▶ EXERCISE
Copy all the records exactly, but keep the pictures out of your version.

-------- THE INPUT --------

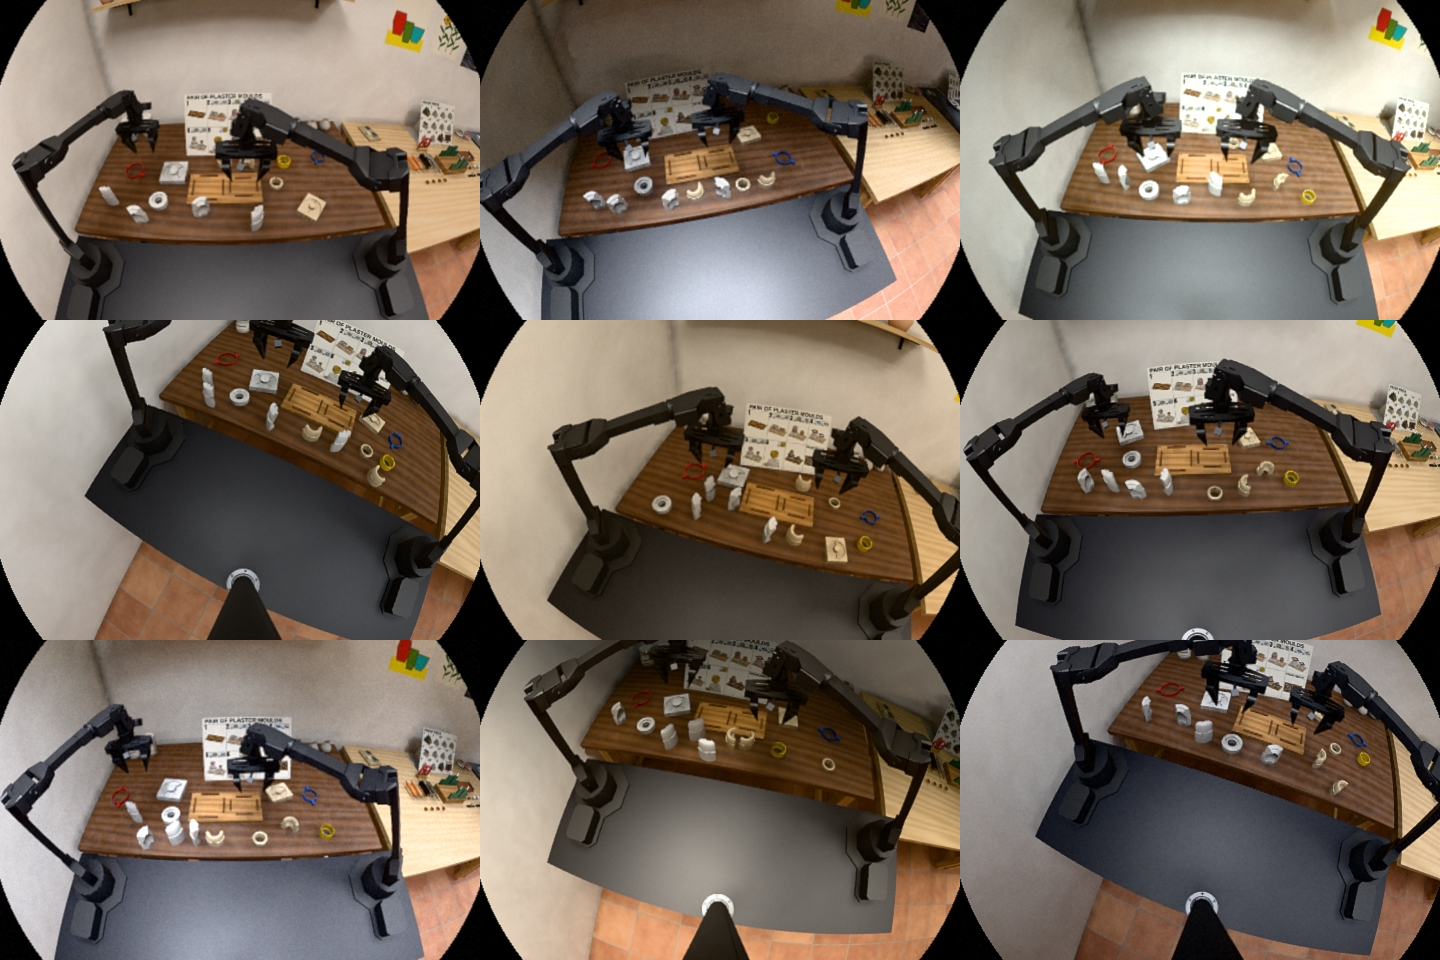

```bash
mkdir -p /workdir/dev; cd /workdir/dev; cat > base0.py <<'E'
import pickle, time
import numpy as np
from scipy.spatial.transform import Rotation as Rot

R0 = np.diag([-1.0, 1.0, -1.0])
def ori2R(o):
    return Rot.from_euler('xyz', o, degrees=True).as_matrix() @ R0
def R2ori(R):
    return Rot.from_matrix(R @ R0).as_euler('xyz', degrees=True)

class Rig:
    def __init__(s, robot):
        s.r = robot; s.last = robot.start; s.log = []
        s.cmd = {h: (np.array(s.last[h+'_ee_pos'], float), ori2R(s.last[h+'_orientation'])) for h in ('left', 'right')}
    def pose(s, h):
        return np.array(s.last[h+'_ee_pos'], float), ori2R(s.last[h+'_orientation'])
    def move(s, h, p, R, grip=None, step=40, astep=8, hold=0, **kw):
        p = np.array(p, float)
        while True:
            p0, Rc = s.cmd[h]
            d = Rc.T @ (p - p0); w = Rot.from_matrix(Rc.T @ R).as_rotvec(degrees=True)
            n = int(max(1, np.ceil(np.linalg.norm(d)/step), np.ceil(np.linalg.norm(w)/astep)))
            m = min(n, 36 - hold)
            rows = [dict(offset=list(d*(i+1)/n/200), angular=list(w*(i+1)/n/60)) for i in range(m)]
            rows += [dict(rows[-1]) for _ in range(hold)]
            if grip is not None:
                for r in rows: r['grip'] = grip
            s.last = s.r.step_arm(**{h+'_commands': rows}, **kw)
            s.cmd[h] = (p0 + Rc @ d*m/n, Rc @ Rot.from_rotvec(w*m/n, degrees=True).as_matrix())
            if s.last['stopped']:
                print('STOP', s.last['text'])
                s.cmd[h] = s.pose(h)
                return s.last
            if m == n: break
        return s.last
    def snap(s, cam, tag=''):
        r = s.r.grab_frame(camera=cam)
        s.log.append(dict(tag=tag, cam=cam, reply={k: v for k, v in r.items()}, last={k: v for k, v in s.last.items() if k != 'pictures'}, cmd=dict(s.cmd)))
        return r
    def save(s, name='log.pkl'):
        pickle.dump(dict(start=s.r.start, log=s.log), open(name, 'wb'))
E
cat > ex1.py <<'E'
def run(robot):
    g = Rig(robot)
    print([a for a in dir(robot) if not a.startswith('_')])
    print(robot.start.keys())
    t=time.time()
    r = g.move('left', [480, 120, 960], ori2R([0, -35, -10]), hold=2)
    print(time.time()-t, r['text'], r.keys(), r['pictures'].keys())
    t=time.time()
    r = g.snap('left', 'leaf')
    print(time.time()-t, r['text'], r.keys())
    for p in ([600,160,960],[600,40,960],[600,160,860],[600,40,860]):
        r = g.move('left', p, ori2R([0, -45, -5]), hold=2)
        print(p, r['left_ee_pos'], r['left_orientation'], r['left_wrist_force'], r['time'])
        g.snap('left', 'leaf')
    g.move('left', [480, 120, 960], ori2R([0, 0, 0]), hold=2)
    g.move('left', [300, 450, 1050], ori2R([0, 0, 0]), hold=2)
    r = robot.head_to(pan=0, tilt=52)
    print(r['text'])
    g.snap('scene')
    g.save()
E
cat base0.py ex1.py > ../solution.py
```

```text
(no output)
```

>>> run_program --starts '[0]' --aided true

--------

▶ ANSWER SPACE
```bash
mkdir -p /workdir/dev; cd /workdir/dev; cat > base0.py <<'E'
import pickle, time
import numpy as np
from scipy.spatial.transform import Rotation as Rot

R0 = np.diag([-1.0, 1.0, -1.0])
def ori2R(o):
    return Rot.from_euler('xyz', o, degrees=True).as_matrix() @ R0
def R2ori(R):
    return Rot.from_matrix(R @ R0).as_euler('xyz', degrees=True)

class Rig:
    def __init__(s, robot):
        s.r = robot; s.last = robot.start; s.log = []
        s.cmd = {h: (np.array(s.last[h+'_ee_pos'], float), ori2R(s.last[h+'_orientation'])) for h in ('left', 'right')}
    def pose(s, h):
        return np.array(s.last[h+'_ee_pos'], float), ori2R(s.last[h+'_orientation'])
    def move(s, h, p, R, grip=None, step=40, astep=8, hold=0, **kw):
        p = np.array(p, float)
        while True:
            p0, Rc = s.cmd[h]
            d = Rc.T @ (p - p0); w = Rot.from_matrix(Rc.T @ R).as_rotvec(degrees=True)
            n = int(max(1, np.ceil(np.linalg.norm(d)/step), np.ceil(np.linalg.norm(w)/astep)))
            m = min(n, 36 - hold)
            rows = [dict(offset=list(d*(i+1)/n/200), angular=list(w*(i+1)/n/60)) for i in range(m)]
            rows += [dict(rows[-1]) for _ in range(hold)]
            if grip is not None:
                for r in rows: r['grip'] = grip
            s.last = s.r.step_arm(**{h+'_commands': rows}, **kw)
            s.cmd[h] = (p0 + Rc @ d*m/n, Rc @ Rot.from_rotvec(w*m/n, degrees=True).as_matrix())
            if s.last['stopped']:
                print('STOP', s.last['text'])
                s.cmd[h] = s.pose(h)
                return s.last
            if m == n: break
        return s.last
    def snap(s, cam, tag=''):
        r = s.r.grab_frame(camera=cam)
        s.log.append(dict(tag=tag, cam=cam, reply={k: v for k, v in r.items()}, last={k: v for k, v in s.last.items() if k != 'pictures'}, cmd=dict(s.cmd)))
        return r
    def save(s, name='log.pkl'):
        pickle.dump(dict(start=s.r.start, log=s.log), open(name, 'wb'))
E
cat > ex1.py <<'E'
def run(robot):
    g = Rig(robot)
    print([a for a in dir(robot) if not a.startswith('_')])
    print(robot.start.keys())
    t=time.time()
    r = g.move('left', [480, 120, 960], ori2R([0, -35, -10]), hold=2)
    print(time.time()-t, r['text'], r.keys(), r['pictures'].keys())
    t=time.time()
    r = g.snap('left', 'leaf')
    print(time.time()-t, r['text'], r.keys())
    for p in ([600,160,960],[600,40,960],[600,160,860],[600,40,860]):
        r = g.move('left', p, ori2R([0, -45, -5]), hold=2)
        print(p, r['left_ee_pos'], r['left_orientation'], r['left_wrist_force'], r['time'])
        g.snap('left', 'leaf')
    g.move('left', [480, 120, 960], ori2R([0, 0, 0]), hold=2)
    g.move('left', [300, 450, 1050], ori2R([0, 0, 0]), hold=2)
    r = robot.head_to(pan=0, tilt=52)
    print(r['text'])
    g.snap('scene')
    g.save()
E
cat base0.py ex1.py > ../solution.py
```

```text
(no output)
```

>>> run_program --starts '[0]' --aided true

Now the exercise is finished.